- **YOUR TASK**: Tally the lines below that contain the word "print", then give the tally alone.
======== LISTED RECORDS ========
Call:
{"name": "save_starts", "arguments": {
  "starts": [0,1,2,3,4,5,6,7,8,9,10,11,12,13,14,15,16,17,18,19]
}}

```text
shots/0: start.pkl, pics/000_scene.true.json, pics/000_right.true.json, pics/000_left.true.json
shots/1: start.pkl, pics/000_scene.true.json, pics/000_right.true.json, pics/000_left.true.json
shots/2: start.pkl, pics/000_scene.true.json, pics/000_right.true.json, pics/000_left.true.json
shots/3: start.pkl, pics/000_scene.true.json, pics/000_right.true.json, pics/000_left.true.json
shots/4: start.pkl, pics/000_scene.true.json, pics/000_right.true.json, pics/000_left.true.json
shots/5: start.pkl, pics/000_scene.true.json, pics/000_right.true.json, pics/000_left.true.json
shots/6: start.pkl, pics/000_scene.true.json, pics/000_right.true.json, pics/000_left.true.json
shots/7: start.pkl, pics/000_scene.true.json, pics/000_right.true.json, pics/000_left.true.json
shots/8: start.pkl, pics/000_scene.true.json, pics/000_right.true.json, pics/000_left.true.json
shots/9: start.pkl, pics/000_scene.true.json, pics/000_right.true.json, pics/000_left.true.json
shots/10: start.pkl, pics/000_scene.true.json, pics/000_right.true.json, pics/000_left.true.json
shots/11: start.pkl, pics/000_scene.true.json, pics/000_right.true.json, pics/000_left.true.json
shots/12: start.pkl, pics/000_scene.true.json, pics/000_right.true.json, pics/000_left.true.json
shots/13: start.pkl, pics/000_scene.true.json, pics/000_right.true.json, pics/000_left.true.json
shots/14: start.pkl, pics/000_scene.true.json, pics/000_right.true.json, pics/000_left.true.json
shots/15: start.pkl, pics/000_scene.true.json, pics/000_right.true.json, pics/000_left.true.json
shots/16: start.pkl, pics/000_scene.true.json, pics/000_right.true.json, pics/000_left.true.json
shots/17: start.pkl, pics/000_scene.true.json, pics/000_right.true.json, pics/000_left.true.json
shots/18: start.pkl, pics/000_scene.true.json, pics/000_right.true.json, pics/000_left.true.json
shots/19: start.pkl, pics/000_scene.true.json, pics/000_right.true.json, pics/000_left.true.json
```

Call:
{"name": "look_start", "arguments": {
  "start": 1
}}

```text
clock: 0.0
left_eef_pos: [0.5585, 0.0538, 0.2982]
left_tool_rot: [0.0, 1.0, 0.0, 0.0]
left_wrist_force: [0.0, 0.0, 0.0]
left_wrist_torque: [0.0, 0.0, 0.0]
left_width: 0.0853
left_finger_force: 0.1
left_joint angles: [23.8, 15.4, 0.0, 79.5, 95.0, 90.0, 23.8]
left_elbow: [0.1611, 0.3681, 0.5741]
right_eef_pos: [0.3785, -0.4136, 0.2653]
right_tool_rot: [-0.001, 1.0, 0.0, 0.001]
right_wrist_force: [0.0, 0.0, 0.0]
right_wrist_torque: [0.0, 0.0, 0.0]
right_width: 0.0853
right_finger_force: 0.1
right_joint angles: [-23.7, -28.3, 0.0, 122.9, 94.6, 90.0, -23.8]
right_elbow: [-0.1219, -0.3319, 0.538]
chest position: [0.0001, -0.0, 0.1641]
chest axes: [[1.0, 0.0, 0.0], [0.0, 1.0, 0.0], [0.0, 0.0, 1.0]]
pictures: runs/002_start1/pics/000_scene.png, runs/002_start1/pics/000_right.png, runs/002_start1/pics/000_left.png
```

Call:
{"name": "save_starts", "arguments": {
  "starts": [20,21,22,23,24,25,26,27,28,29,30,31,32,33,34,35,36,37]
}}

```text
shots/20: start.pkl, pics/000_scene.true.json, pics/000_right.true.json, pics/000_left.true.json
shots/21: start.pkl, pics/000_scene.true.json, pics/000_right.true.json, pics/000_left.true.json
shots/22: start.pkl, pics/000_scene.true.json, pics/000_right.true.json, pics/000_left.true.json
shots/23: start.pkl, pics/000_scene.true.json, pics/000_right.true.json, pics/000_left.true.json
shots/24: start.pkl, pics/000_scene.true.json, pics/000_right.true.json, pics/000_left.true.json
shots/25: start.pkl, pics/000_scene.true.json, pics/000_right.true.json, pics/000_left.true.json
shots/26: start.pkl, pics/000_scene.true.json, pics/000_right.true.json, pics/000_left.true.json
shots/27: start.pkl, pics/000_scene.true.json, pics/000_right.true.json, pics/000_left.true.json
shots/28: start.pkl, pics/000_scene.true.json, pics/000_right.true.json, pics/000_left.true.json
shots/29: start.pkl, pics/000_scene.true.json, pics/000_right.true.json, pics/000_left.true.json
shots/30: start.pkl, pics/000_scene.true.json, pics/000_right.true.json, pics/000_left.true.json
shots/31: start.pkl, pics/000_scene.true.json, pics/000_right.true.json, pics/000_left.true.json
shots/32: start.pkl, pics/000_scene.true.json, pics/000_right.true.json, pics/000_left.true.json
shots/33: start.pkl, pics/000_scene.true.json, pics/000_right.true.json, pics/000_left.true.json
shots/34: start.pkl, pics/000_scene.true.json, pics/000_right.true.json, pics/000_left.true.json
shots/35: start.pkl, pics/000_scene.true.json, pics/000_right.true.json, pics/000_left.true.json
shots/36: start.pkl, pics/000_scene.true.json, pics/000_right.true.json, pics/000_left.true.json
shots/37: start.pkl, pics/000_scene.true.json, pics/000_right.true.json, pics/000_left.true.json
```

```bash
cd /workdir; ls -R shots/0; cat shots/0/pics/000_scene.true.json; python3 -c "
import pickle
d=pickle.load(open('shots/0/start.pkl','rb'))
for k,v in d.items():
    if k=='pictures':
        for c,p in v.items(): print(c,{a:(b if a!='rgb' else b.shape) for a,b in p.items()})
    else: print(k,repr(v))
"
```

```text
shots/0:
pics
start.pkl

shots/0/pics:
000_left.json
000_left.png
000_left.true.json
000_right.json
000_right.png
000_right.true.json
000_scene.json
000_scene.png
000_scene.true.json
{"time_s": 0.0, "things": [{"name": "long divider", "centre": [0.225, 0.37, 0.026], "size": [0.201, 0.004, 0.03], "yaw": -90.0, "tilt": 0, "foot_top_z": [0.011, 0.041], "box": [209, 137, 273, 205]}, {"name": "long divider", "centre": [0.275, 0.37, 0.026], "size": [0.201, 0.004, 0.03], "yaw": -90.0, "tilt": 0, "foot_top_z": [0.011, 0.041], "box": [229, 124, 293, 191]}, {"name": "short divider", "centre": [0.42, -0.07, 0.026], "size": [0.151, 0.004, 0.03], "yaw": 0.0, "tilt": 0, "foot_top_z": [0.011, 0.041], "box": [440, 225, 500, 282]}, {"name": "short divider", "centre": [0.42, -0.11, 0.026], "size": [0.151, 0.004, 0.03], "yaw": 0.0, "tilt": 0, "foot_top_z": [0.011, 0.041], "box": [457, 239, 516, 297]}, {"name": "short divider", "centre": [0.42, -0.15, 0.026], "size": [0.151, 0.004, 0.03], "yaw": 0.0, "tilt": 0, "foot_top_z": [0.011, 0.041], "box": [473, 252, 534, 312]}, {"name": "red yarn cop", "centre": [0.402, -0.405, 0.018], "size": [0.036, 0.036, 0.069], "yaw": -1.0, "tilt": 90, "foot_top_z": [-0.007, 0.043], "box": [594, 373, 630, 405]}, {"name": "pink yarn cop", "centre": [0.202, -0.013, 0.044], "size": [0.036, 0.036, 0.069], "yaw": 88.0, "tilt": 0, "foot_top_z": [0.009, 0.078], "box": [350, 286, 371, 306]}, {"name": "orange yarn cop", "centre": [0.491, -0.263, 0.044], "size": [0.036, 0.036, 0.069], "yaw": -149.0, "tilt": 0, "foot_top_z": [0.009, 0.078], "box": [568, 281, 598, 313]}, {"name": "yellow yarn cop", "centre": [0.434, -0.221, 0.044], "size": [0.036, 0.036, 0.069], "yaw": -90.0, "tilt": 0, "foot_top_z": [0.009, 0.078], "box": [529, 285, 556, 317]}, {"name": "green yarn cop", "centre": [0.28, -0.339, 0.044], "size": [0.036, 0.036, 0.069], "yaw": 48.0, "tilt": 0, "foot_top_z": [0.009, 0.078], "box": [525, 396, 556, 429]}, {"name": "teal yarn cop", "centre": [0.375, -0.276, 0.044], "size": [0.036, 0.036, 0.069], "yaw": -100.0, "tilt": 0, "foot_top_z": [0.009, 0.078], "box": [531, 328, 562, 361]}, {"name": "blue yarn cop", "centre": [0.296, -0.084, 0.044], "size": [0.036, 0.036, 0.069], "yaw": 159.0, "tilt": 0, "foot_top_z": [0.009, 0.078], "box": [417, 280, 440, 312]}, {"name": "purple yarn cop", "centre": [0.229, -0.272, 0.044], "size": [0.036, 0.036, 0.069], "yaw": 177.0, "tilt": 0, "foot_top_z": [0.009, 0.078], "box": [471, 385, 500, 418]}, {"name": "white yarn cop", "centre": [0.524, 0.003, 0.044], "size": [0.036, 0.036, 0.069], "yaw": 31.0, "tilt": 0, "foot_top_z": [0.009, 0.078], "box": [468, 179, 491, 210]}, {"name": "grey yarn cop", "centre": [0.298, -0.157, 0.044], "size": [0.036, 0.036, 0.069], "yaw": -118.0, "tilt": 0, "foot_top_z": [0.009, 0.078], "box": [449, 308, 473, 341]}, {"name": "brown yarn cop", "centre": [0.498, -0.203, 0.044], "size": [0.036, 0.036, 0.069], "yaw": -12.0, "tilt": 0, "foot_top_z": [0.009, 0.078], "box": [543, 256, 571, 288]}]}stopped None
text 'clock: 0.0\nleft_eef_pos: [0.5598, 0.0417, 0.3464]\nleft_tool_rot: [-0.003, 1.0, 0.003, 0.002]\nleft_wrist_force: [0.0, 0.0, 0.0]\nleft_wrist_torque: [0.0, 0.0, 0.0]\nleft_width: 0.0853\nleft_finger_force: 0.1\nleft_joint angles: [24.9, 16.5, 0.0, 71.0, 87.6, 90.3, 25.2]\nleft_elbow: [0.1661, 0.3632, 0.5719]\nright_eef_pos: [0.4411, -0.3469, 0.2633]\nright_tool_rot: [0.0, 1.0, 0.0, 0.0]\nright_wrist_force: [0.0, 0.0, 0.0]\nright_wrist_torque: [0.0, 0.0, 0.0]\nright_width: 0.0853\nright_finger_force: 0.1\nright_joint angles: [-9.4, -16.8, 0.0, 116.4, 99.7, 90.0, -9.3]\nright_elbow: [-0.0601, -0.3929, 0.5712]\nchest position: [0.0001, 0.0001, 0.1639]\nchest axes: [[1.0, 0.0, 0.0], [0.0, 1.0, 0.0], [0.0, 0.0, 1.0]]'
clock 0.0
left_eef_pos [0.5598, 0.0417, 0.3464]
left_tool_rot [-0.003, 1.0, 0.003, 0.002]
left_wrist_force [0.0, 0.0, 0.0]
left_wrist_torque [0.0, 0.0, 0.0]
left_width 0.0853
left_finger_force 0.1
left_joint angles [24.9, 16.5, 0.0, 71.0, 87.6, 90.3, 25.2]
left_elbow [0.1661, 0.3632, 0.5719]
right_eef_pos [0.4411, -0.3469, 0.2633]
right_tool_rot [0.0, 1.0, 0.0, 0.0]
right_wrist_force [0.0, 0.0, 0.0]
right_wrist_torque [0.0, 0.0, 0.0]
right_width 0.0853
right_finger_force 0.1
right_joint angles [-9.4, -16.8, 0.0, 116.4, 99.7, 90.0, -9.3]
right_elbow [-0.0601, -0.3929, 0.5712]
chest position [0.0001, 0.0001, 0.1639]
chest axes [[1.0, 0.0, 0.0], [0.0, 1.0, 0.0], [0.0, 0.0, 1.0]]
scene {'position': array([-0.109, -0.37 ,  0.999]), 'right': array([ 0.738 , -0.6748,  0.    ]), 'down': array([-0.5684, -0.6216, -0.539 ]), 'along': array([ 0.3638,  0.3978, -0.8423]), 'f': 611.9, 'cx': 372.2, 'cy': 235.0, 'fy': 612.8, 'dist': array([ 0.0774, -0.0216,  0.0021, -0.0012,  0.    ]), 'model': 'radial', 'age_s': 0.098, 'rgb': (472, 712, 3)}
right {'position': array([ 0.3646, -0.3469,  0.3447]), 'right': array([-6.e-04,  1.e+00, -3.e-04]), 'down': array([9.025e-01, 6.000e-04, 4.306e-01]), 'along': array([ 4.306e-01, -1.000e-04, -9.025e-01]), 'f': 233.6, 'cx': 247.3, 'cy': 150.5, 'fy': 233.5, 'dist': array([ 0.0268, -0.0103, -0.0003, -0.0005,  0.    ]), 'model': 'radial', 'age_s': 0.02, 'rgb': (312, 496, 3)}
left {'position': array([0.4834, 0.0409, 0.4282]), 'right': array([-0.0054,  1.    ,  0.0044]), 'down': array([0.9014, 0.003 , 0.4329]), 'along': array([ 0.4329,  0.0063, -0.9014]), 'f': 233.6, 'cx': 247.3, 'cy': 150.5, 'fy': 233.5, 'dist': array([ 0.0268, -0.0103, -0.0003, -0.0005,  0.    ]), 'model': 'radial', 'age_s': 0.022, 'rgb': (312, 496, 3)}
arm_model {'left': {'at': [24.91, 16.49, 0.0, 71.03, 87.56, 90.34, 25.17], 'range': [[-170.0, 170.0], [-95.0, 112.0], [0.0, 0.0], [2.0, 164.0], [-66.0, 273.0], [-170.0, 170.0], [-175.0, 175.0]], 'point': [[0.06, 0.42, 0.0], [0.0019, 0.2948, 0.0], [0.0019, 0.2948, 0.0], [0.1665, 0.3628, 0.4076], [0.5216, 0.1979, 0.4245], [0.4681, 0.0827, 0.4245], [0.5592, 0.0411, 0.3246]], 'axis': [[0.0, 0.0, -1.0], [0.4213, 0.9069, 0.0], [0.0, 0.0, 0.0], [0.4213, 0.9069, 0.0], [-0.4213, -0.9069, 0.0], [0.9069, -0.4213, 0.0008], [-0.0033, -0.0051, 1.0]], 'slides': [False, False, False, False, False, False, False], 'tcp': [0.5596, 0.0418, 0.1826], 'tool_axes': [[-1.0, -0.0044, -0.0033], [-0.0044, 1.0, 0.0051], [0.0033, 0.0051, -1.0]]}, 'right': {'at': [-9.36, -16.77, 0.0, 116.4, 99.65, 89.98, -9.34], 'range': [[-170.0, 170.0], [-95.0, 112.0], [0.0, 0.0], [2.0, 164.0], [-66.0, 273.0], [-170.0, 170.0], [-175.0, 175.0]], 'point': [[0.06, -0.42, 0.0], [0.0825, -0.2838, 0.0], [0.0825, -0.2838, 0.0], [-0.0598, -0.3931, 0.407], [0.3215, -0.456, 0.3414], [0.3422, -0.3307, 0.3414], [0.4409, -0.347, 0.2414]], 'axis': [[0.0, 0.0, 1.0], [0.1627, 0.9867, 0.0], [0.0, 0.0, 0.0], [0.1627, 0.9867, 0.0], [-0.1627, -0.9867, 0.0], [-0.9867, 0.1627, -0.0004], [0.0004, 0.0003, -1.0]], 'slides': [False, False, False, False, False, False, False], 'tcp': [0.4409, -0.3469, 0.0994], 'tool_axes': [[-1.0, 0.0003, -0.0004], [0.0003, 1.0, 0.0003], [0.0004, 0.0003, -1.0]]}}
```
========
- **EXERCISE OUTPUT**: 2